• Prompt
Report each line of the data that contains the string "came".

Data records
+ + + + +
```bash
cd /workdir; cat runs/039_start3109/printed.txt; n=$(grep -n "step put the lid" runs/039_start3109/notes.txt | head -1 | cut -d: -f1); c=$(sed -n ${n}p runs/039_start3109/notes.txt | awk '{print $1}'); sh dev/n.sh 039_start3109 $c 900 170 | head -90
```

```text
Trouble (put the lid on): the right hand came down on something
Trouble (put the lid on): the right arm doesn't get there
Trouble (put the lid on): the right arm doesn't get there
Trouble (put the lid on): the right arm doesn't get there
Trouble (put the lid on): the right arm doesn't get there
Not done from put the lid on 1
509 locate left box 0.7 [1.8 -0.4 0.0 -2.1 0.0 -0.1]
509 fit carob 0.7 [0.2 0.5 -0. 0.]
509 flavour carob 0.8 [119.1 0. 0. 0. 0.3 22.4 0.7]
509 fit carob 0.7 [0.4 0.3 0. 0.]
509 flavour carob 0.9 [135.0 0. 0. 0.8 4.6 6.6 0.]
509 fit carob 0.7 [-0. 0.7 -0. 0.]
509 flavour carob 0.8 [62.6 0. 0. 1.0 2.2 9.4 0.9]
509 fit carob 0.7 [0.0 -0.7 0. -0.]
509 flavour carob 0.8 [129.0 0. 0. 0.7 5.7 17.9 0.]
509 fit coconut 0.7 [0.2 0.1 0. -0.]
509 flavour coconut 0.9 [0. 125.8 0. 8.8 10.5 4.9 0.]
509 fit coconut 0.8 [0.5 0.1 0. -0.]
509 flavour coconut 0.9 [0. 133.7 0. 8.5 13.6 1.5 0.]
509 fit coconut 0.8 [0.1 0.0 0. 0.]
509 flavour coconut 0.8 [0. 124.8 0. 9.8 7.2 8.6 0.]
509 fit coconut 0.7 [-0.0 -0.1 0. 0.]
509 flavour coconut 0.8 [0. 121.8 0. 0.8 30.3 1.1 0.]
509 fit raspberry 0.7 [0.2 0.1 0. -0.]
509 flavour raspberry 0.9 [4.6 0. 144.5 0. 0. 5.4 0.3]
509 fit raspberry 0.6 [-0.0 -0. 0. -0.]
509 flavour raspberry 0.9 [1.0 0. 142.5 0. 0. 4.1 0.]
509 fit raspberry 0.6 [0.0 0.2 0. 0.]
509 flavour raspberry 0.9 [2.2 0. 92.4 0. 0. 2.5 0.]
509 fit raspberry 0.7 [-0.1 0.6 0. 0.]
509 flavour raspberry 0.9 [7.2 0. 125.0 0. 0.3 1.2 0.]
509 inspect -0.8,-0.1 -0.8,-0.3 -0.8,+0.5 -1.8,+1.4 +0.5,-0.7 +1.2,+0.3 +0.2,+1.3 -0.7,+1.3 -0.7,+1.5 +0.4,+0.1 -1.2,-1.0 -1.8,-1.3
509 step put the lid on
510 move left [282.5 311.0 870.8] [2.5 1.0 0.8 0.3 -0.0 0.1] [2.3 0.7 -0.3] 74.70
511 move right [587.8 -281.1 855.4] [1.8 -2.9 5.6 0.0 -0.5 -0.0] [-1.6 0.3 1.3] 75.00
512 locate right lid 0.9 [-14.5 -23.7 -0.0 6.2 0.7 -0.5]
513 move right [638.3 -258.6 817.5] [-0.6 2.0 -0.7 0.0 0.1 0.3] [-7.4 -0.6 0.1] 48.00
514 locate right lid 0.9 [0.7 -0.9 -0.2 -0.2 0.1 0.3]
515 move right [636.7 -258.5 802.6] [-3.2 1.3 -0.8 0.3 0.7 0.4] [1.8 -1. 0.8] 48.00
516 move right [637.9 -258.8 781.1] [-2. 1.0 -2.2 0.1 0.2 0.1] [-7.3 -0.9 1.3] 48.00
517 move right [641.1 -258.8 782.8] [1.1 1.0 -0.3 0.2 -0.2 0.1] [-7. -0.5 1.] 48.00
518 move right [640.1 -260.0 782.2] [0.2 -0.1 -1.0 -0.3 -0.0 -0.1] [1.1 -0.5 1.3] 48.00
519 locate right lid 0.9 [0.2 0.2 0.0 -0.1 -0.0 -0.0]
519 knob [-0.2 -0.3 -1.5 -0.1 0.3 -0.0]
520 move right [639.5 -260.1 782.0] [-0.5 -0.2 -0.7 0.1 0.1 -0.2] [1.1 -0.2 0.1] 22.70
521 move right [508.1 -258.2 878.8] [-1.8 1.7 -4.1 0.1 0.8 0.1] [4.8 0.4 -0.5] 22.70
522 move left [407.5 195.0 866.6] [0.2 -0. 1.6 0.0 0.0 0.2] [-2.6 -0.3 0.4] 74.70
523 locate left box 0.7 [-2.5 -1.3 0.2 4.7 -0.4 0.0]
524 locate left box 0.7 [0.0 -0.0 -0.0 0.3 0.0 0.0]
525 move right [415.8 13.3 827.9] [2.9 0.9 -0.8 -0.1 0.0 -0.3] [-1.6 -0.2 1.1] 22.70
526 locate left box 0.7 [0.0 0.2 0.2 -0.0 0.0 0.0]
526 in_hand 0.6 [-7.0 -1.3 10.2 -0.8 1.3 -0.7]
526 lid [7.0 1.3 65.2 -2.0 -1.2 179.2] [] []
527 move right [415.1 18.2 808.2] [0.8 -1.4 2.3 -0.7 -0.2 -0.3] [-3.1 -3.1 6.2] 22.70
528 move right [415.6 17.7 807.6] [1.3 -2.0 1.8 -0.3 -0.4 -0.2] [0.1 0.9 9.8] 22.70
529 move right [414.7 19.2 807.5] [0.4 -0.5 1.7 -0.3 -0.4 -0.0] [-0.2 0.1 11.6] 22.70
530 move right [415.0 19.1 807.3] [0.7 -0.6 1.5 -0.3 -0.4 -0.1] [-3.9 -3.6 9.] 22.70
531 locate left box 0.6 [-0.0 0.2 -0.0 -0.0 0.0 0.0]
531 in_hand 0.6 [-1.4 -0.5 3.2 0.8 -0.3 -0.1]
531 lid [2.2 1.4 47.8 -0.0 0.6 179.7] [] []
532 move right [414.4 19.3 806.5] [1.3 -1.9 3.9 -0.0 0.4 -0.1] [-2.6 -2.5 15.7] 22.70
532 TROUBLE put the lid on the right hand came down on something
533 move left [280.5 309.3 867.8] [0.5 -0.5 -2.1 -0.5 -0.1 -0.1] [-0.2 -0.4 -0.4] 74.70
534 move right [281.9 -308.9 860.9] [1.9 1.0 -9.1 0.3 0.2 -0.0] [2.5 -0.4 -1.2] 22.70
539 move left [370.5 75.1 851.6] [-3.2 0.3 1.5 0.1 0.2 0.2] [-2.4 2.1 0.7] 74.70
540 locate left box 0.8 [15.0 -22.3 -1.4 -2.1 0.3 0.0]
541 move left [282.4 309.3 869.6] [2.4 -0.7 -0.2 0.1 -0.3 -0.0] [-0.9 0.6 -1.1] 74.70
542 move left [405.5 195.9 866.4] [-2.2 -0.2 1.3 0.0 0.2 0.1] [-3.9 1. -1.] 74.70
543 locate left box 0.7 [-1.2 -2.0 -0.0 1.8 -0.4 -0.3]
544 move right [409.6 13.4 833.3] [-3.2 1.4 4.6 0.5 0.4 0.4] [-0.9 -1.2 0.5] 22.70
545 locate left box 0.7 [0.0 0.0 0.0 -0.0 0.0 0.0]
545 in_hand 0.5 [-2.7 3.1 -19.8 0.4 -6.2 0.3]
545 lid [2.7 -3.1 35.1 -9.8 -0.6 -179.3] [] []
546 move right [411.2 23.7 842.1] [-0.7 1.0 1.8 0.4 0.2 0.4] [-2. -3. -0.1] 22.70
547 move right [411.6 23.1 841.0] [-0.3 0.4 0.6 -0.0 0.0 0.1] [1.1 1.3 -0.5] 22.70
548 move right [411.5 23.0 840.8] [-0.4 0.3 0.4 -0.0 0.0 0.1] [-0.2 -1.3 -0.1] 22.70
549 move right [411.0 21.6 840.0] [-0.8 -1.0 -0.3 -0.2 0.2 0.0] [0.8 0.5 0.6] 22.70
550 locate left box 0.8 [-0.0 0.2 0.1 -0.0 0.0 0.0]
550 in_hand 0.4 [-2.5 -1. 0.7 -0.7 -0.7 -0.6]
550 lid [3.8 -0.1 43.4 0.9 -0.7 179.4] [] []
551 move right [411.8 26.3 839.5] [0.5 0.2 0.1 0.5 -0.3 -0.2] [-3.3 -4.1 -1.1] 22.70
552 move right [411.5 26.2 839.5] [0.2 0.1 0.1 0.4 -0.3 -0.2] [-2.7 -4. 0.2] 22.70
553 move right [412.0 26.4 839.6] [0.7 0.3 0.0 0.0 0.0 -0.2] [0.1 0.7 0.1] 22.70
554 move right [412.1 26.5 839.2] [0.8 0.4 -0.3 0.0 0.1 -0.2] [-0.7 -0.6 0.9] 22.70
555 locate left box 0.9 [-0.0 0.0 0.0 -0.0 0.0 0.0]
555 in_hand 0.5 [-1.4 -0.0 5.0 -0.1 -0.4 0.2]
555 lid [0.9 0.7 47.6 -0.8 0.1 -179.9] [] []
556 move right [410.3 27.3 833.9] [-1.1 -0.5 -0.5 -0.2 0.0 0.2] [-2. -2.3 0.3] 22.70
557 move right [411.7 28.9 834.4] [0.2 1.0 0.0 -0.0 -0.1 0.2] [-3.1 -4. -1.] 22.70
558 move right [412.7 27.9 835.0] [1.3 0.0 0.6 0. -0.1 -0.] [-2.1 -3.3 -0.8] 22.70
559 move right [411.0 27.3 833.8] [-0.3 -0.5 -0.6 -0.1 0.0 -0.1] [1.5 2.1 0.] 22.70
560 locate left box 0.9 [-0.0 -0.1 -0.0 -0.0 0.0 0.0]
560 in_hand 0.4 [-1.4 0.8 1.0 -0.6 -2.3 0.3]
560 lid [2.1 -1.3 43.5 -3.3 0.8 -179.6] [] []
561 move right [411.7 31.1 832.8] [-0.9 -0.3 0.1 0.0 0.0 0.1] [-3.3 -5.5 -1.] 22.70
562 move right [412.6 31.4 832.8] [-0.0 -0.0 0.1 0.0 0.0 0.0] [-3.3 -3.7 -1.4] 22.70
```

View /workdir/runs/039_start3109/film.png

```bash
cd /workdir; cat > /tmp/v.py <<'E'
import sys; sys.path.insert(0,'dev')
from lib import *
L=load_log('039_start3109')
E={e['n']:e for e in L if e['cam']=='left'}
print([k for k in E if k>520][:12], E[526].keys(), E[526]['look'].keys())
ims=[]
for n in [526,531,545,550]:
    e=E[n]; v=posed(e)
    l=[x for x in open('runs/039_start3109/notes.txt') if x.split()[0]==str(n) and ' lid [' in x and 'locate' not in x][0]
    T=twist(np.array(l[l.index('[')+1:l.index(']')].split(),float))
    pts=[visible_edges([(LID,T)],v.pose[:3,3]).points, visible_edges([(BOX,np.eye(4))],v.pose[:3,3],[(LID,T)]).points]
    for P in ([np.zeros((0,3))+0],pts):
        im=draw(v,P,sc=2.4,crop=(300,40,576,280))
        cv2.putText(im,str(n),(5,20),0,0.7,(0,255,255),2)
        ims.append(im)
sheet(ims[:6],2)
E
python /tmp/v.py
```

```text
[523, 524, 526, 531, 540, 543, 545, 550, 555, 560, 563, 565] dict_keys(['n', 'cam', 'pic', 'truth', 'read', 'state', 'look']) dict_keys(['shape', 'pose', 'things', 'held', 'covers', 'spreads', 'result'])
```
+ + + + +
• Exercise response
Trouble (put the lid on): the right hand came down on something
532 TROUBLE put the lid on the right hand came down on something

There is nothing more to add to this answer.